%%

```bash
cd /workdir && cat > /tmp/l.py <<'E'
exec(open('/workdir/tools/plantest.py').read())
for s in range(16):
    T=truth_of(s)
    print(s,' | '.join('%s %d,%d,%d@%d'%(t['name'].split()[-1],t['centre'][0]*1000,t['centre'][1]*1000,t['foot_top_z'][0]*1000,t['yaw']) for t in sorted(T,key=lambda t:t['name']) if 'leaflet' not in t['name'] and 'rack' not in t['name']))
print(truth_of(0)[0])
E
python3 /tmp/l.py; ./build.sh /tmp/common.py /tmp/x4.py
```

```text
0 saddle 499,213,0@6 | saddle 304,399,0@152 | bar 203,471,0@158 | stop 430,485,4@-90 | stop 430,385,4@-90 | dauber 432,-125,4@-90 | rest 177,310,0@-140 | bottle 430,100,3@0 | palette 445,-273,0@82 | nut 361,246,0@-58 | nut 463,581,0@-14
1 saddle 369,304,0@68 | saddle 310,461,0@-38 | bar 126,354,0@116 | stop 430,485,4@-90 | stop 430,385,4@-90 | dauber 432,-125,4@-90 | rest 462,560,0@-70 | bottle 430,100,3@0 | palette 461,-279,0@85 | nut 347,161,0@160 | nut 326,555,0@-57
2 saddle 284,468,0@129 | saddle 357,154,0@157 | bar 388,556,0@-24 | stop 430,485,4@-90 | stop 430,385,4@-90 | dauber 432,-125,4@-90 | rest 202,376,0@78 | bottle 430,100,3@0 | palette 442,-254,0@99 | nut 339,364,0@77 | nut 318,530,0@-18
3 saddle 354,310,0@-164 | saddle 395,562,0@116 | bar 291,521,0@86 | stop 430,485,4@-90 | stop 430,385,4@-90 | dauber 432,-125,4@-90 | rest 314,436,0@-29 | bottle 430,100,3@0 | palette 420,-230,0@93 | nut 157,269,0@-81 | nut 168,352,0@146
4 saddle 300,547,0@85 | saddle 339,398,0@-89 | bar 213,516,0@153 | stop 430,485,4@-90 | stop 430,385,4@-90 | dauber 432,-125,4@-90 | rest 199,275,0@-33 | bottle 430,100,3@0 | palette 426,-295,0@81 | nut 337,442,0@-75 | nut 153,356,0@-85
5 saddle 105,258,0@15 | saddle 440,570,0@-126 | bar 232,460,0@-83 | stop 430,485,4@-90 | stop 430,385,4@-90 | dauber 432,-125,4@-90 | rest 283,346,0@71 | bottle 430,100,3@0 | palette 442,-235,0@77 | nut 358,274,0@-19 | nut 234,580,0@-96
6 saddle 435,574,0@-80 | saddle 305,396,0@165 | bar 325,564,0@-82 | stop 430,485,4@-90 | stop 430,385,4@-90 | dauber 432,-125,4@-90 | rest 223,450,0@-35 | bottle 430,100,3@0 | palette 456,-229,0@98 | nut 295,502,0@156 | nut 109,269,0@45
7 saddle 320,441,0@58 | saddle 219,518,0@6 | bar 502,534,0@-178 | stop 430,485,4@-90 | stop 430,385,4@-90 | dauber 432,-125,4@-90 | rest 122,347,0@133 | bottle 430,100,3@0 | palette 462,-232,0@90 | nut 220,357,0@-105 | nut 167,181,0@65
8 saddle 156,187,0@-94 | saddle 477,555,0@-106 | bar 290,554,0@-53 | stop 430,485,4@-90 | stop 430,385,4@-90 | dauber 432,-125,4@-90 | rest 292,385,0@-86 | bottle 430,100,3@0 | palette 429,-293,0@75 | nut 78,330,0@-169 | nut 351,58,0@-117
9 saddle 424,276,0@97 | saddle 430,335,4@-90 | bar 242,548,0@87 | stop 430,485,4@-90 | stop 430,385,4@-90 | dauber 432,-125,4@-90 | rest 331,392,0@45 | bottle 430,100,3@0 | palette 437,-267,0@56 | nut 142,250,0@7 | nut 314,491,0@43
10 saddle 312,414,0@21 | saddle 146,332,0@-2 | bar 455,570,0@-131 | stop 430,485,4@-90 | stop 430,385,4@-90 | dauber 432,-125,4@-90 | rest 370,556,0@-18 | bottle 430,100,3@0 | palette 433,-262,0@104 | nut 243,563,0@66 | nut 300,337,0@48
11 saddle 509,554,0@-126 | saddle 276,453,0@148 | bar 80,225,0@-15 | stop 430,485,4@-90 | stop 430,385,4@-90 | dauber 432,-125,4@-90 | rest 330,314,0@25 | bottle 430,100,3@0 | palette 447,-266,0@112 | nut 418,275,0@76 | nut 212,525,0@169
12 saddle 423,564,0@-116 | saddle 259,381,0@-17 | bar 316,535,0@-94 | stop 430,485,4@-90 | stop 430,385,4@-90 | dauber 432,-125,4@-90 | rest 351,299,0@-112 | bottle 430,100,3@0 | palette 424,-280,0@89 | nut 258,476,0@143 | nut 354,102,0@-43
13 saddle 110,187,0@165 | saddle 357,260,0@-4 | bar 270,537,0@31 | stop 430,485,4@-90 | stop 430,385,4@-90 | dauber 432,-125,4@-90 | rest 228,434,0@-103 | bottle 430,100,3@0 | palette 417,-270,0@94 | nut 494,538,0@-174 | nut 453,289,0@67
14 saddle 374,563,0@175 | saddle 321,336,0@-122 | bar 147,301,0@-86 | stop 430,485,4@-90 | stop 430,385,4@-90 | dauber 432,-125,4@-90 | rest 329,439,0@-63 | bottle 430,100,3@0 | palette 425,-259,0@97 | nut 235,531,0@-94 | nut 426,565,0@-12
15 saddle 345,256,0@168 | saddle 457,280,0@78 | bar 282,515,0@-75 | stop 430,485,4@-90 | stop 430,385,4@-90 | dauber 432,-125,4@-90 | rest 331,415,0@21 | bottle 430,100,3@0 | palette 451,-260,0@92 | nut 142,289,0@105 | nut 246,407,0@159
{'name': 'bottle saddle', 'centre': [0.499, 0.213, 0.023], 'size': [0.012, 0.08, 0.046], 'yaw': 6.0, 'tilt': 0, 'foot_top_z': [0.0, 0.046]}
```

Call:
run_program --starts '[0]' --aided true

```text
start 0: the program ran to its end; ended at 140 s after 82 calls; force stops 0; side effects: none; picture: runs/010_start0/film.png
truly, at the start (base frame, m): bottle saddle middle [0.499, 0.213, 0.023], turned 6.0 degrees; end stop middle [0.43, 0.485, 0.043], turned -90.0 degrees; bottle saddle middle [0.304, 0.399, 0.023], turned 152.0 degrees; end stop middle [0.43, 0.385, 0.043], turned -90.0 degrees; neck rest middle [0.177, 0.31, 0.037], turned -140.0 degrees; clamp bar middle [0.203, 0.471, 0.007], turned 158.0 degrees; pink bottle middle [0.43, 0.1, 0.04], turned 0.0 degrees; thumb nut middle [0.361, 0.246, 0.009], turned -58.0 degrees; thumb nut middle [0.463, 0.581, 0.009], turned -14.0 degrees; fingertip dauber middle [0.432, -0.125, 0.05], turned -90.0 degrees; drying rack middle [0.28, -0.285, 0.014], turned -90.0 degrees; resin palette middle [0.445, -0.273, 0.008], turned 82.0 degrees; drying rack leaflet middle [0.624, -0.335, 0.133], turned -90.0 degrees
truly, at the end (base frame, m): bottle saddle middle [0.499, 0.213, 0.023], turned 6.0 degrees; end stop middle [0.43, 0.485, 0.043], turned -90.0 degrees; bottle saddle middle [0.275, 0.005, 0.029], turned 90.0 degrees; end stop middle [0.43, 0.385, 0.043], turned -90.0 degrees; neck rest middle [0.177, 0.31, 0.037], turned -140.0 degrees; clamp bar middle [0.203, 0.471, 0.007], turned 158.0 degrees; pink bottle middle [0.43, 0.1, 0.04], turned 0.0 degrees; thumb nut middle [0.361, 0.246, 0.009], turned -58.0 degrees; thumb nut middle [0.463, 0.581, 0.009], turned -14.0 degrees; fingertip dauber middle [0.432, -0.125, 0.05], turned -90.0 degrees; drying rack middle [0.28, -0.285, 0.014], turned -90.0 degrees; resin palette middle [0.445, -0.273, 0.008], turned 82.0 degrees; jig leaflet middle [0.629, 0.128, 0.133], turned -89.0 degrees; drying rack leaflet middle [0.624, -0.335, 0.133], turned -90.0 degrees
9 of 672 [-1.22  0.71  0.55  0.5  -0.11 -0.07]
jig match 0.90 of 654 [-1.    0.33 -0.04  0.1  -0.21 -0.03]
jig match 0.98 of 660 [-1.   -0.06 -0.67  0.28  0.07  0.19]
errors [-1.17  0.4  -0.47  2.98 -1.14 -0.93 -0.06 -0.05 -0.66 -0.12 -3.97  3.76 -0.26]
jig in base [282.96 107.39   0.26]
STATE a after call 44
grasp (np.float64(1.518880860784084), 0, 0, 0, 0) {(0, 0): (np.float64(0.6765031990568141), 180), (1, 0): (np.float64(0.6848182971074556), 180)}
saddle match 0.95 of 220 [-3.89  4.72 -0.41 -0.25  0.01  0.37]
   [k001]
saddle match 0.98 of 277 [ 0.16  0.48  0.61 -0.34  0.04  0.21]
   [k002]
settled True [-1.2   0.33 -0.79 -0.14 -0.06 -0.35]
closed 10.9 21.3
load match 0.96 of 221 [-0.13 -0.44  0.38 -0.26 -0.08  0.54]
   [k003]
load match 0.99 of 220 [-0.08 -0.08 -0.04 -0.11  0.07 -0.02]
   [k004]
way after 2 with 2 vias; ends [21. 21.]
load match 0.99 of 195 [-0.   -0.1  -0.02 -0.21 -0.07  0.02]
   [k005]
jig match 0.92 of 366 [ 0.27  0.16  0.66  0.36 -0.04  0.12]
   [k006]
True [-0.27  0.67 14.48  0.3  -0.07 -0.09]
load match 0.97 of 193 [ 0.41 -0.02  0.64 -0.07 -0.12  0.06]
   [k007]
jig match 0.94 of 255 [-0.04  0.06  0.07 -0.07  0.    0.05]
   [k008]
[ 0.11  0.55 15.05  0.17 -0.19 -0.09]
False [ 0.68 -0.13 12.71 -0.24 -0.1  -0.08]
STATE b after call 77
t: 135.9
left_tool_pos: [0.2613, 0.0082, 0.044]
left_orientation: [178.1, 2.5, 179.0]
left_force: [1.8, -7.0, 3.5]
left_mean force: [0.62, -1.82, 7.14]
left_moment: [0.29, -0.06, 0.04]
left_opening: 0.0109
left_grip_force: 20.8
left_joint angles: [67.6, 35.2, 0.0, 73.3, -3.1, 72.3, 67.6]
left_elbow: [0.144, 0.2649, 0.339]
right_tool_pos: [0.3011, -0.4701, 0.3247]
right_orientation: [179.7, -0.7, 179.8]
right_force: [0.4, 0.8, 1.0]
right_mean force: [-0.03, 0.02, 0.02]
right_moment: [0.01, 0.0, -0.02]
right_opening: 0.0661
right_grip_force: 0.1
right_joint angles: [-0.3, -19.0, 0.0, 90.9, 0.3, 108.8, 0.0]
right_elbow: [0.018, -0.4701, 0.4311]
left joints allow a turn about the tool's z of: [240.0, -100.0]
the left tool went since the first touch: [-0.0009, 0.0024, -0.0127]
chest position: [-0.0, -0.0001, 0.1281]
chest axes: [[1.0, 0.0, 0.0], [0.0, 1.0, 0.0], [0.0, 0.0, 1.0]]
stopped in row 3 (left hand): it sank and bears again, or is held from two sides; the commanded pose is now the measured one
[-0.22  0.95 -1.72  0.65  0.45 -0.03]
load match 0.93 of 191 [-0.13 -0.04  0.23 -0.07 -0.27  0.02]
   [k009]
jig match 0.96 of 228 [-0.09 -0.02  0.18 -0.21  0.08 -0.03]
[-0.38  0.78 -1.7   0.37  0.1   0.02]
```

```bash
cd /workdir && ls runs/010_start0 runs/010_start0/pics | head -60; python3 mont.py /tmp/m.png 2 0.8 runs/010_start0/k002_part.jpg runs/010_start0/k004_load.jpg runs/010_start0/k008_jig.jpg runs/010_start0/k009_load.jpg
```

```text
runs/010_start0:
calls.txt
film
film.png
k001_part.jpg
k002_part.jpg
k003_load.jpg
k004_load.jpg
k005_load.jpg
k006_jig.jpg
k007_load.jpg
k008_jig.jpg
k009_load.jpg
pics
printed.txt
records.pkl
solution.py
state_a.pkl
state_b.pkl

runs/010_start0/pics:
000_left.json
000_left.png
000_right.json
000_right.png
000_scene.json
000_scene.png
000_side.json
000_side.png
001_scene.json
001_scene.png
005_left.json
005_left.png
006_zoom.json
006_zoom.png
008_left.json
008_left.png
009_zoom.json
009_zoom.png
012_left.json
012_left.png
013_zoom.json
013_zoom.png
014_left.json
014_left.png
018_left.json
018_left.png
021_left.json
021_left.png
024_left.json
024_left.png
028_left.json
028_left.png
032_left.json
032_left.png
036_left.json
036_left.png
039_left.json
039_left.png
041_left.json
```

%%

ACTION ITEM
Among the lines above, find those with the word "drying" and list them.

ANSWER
truly, at the start (base frame, m): bottle saddle middle [0.499, 0.213, 0.023], turned 6.0 degrees; end stop middle [0.43, 0.485, 0.043], turned -90.0 degrees; bottle saddle middle [0.304, 0.399, 0.023], turned 152.0 degrees; end stop middle [0.43, 0.385, 0.043], turned -90.0 degrees; neck rest middle [0.177, 0.31, 0.037], turned -140.0 degrees; clamp bar middle [0.203, 0.471, 0.007], turned 158.0 degrees; pink bottle middle [0.43, 0.1, 0.04], turned 0.0 degrees; thumb nut middle [0.361, 0.246, 0.009], turned -58.0 degrees; thumb nut middle [0.463, 0.581, 0.009], turned -14.0 degrees; fingertip dauber middle [0.432, -0.125, 0.05], turned -90.0 degrees; drying rack middle [0.28, -0.285, 0.014], turned -90.0 degrees; resin palette middle [0.445, -0.273, 0.008], turned 82.0 degrees; drying rack leaflet middle [0.624, -0.335, 0.133], turned -90.0 degrees
truly, at the end (base frame, m): bottle saddle middle [0.499, 0.213, 0.023], turned 6.0 degrees; end stop middle [0.43, 0.485, 0.043], turned -90.0 degrees; bottle saddle middle [0.275, 0.005, 0.029], turned 90.0 degrees; end stop middle [0.43, 0.385, 0.043], turned -90.0 degrees; neck rest middle [0.177, 0.31, 0.037], turned -140.0 degrees; clamp bar middle [0.203, 0.471, 0.007], turned 158.0 degrees; pink bottle middle [0.43, 0.1, 0.04], turned 0.0 degrees; thumb nut middle [0.361, 0.246, 0.009], turned -58.0 degrees; thumb nut middle [0.463, 0.581, 0.009], turned -14.0 degrees; fingertip dauber middle [0.432, -0.125, 0.05], turned -90.0 degrees; drying rack middle [0.28, -0.285, 0.014], turned -90.0 degrees; resin palette middle [0.445, -0.273, 0.008], turned 82.0 degrees; jig leaflet middle [0.629, 0.128, 0.133], turned -89.0 degrees; drying rack leaflet middle [0.624, -0.335, 0.133], turned -90.0 degrees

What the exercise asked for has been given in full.